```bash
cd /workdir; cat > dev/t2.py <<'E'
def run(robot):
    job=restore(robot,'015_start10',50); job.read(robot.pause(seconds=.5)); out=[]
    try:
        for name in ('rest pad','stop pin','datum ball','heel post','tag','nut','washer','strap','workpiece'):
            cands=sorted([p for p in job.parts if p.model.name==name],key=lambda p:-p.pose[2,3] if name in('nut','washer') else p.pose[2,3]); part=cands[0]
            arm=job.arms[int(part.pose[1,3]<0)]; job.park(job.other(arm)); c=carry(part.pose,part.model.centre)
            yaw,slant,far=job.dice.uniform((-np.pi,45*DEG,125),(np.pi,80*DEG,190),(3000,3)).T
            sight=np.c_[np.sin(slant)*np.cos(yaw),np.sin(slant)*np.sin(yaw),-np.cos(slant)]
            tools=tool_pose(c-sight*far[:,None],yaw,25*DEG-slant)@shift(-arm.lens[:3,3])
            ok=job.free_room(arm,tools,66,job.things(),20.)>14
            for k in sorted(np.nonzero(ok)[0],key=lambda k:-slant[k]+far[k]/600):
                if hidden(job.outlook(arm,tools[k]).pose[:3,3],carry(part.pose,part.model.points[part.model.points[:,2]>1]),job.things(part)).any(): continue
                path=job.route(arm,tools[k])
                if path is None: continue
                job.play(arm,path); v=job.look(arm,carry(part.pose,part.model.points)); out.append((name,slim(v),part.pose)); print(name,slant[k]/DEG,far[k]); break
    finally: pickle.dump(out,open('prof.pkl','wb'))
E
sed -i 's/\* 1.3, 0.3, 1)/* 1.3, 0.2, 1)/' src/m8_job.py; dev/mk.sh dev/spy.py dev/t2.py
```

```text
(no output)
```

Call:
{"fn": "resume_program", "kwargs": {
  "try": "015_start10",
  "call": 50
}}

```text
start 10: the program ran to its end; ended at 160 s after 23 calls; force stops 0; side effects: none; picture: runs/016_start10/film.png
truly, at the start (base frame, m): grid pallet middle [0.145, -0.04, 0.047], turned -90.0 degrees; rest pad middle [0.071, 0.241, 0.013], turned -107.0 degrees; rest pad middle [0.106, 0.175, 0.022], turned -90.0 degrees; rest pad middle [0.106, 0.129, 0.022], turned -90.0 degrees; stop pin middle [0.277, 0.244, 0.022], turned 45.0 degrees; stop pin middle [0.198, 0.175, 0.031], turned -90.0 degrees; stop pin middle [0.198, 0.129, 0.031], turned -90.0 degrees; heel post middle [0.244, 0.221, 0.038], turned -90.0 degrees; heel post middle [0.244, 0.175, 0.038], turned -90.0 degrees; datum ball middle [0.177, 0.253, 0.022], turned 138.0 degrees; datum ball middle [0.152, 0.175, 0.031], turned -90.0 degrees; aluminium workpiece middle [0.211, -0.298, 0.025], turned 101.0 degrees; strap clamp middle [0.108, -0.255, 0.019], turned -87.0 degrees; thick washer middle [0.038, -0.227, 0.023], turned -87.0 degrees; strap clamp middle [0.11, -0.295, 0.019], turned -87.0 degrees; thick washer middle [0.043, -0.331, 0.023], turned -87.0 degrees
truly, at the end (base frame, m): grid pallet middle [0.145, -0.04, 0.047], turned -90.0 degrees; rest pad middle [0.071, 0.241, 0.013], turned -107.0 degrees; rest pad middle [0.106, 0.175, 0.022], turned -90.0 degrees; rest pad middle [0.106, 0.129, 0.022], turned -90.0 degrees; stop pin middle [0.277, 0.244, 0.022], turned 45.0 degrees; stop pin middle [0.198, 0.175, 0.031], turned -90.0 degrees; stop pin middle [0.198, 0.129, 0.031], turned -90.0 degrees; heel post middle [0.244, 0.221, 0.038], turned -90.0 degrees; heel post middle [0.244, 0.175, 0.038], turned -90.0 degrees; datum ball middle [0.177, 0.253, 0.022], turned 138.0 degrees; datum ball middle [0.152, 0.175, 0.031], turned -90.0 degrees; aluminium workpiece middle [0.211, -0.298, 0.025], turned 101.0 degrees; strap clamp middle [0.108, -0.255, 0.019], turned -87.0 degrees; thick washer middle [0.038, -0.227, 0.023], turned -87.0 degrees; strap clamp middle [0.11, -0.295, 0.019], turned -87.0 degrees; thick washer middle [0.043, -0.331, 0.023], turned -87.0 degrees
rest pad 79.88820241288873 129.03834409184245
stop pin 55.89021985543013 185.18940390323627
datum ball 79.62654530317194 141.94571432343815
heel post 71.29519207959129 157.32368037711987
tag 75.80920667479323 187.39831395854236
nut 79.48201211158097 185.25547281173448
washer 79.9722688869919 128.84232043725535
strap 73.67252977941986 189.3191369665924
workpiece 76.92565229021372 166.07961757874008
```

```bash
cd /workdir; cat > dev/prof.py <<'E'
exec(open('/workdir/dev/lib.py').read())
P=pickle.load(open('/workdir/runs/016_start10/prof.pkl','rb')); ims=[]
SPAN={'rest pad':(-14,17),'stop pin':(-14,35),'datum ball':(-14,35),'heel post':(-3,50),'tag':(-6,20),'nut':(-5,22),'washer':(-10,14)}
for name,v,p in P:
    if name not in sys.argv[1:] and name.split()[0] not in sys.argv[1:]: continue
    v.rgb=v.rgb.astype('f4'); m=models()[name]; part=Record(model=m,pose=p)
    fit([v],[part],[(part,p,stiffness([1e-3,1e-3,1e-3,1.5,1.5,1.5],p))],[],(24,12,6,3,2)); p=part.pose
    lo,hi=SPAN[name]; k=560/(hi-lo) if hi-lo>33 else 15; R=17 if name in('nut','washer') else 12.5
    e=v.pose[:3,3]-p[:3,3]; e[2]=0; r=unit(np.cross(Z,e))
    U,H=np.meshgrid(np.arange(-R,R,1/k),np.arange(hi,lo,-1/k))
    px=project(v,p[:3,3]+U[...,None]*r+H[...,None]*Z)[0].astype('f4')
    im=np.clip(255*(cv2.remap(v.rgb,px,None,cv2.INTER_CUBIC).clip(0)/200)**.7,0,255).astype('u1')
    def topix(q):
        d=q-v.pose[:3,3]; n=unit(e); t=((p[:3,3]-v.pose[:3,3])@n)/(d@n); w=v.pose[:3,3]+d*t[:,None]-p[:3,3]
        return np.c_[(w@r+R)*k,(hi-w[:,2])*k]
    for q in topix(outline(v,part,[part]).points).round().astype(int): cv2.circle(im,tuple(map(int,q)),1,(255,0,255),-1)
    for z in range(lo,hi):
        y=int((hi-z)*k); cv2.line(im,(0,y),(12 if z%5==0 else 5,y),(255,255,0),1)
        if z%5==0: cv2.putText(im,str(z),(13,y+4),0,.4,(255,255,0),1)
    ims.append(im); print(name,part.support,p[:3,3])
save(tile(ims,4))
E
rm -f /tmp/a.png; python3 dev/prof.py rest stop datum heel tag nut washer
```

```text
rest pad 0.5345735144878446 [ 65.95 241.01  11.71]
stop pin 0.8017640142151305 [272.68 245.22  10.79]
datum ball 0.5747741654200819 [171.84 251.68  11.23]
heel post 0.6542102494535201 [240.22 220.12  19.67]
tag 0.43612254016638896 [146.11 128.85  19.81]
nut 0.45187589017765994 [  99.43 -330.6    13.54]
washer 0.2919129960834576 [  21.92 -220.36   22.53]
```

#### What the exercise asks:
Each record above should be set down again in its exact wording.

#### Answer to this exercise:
```bash
cd /workdir; cat > dev/t2.py <<'E'
def run(robot):
    job=restore(robot,'015_start10',50); job.read(robot.pause(seconds=.5)); out=[]
    try:
        for name in ('rest pad','stop pin','datum ball','heel post','tag','nut','washer','strap','workpiece'):
            cands=sorted([p for p in job.parts if p.model.name==name],key=lambda p:-p.pose[2,3] if name in('nut','washer') else p.pose[2,3]); part=cands[0]
            arm=job.arms[int(part.pose[1,3]<0)]; job.park(job.other(arm)); c=carry(part.pose,part.model.centre)
            yaw,slant,far=job.dice.uniform((-np.pi,45*DEG,125),(np.pi,80*DEG,190),(3000,3)).T
            sight=np.c_[np.sin(slant)*np.cos(yaw),np.sin(slant)*np.sin(yaw),-np.cos(slant)]
            tools=tool_pose(c-sight*far[:,None],yaw,25*DEG-slant)@shift(-arm.lens[:3,3])
            ok=job.free_room(arm,tools,66,job.things(),20.)>14
            for k in sorted(np.nonzero(ok)[0],key=lambda k:-slant[k]+far[k]/600):
                if hidden(job.outlook(arm,tools[k]).pose[:3,3],carry(part.pose,part.model.points[part.model.points[:,2]>1]),job.things(part)).any(): continue
                path=job.route(arm,tools[k])
                if path is None: continue
                job.play(arm,path); v=job.look(arm,carry(part.pose,part.model.points)); out.append((name,slim(v),part.pose)); print(name,slant[k]/DEG,far[k]); break
    finally: pickle.dump(out,open('prof.pkl','wb'))
E
sed -i 's/\* 1.3, 0.3, 1)/* 1.3, 0.2, 1)/' src/m8_job.py; dev/mk.sh dev/spy.py dev/t2.py
```

```text
(no output)
```

Call:
{"fn": "resume_program", "kwargs": {
  "try": "015_start10",
  "call": 50
}}

```text
start 10: the program ran to its end; ended at 160 s after 23 calls; force stops 0; side effects: none; picture: runs/016_start10/film.png
truly, at the start (base frame, m): grid pallet middle [0.145, -0.04, 0.047], turned -90.0 degrees; rest pad middle [0.071, 0.241, 0.013], turned -107.0 degrees; rest pad middle [0.106, 0.175, 0.022], turned -90.0 degrees; rest pad middle [0.106, 0.129, 0.022], turned -90.0 degrees; stop pin middle [0.277, 0.244, 0.022], turned 45.0 degrees; stop pin middle [0.198, 0.175, 0.031], turned -90.0 degrees; stop pin middle [0.198, 0.129, 0.031], turned -90.0 degrees; heel post middle [0.244, 0.221, 0.038], turned -90.0 degrees; heel post middle [0.244, 0.175, 0.038], turned -90.0 degrees; datum ball middle [0.177, 0.253, 0.022], turned 138.0 degrees; datum ball middle [0.152, 0.175, 0.031], turned -90.0 degrees; aluminium workpiece middle [0.211, -0.298, 0.025], turned 101.0 degrees; strap clamp middle [0.108, -0.255, 0.019], turned -87.0 degrees; thick washer middle [0.038, -0.227, 0.023], turned -87.0 degrees; strap clamp middle [0.11, -0.295, 0.019], turned -87.0 degrees; thick washer middle [0.043, -0.331, 0.023], turned -87.0 degrees
truly, at the end (base frame, m): grid pallet middle [0.145, -0.04, 0.047], turned -90.0 degrees; rest pad middle [0.071, 0.241, 0.013], turned -107.0 degrees; rest pad middle [0.106, 0.175, 0.022], turned -90.0 degrees; rest pad middle [0.106, 0.129, 0.022], turned -90.0 degrees; stop pin middle [0.277, 0.244, 0.022], turned 45.0 degrees; stop pin middle [0.198, 0.175, 0.031], turned -90.0 degrees; stop pin middle [0.198, 0.129, 0.031], turned -90.0 degrees; heel post middle [0.244, 0.221, 0.038], turned -90.0 degrees; heel post middle [0.244, 0.175, 0.038], turned -90.0 degrees; datum ball middle [0.177, 0.253, 0.022], turned 138.0 degrees; datum ball middle [0.152, 0.175, 0.031], turned -90.0 degrees; aluminium workpiece middle [0.211, -0.298, 0.025], turned 101.0 degrees; strap clamp middle [0.108, -0.255, 0.019], turned -87.0 degrees; thick washer middle [0.038, -0.227, 0.023], turned -87.0 degrees; strap clamp middle [0.11, -0.295, 0.019], turned -87.0 degrees; thick washer middle [0.043, -0.331, 0.023], turned -87.0 degrees
rest pad 79.88820241288873 129.03834409184245
stop pin 55.89021985543013 185.18940390323627
datum ball 79.62654530317194 141.94571432343815
heel post 71.29519207959129 157.32368037711987
tag 75.80920667479323 187.39831395854236
nut 79.48201211158097 185.25547281173448
washer 79.9722688869919 128.84232043725535
strap 73.67252977941986 189.3191369665924
workpiece 76.92565229021372 166.07961757874008
```

```bash
cd /workdir; cat > dev/prof.py <<'E'
exec(open('/workdir/dev/lib.py').read())
P=pickle.load(open('/workdir/runs/016_start10/prof.pkl','rb')); ims=[]
SPAN={'rest pad':(-14,17),'stop pin':(-14,35),'datum ball':(-14,35),'heel post':(-3,50),'tag':(-6,20),'nut':(-5,22),'washer':(-10,14)}
for name,v,p in P:
    if name not in sys.argv[1:] and name.split()[0] not in sys.argv[1:]: continue
    v.rgb=v.rgb.astype('f4'); m=models()[name]; part=Record(model=m,pose=p)
    fit([v],[part],[(part,p,stiffness([1e-3,1e-3,1e-3,1.5,1.5,1.5],p))],[],(24,12,6,3,2)); p=part.pose
    lo,hi=SPAN[name]; k=560/(hi-lo) if hi-lo>33 else 15; R=17 if name in('nut','washer') else 12.5
    e=v.pose[:3,3]-p[:3,3]; e[2]=0; r=unit(np.cross(Z,e))
    U,H=np.meshgrid(np.arange(-R,R,1/k),np.arange(hi,lo,-1/k))
    px=project(v,p[:3,3]+U[...,None]*r+H[...,None]*Z)[0].astype('f4')
    im=np.clip(255*(cv2.remap(v.rgb,px,None,cv2.INTER_CUBIC).clip(0)/200)**.7,0,255).astype('u1')
    def topix(q):
        d=q-v.pose[:3,3]; n=unit(e); t=((p[:3,3]-v.pose[:3,3])@n)/(d@n); w=v.pose[:3,3]+d*t[:,None]-p[:3,3]
        return np.c_[(w@r+R)*k,(hi-w[:,2])*k]
    for q in topix(outline(v,part,[part]).points).round().astype(int): cv2.circle(im,tuple(map(int,q)),1,(255,0,255),-1)
    for z in range(lo,hi):
        y=int((hi-z)*k); cv2.line(im,(0,y),(12 if z%5==0 else 5,y),(255,255,0),1)
        if z%5==0: cv2.putText(im,str(z),(13,y+4),0,.4,(255,255,0),1)
    ims.append(im); print(name,part.support,p[:3,3])
save(tile(ims,4))
E
rm -f /tmp/a.png; python3 dev/prof.py rest stop datum heel tag nut washer
```

```text
rest pad 0.5345735144878446 [ 65.95 241.01  11.71]
stop pin 0.8017640142151305 [272.68 245.22  10.79]
datum ball 0.5747741654200819 [171.84 251.68  11.23]
heel post 0.6542102494535201 [240.22 220.12  19.67]
tag 0.43612254016638896 [146.11 128.85  19.81]
nut 0.45187589017765994 [  99.43 -330.6    13.54]
washer 0.2919129960834576 [  21.92 -220.36   22.53]
```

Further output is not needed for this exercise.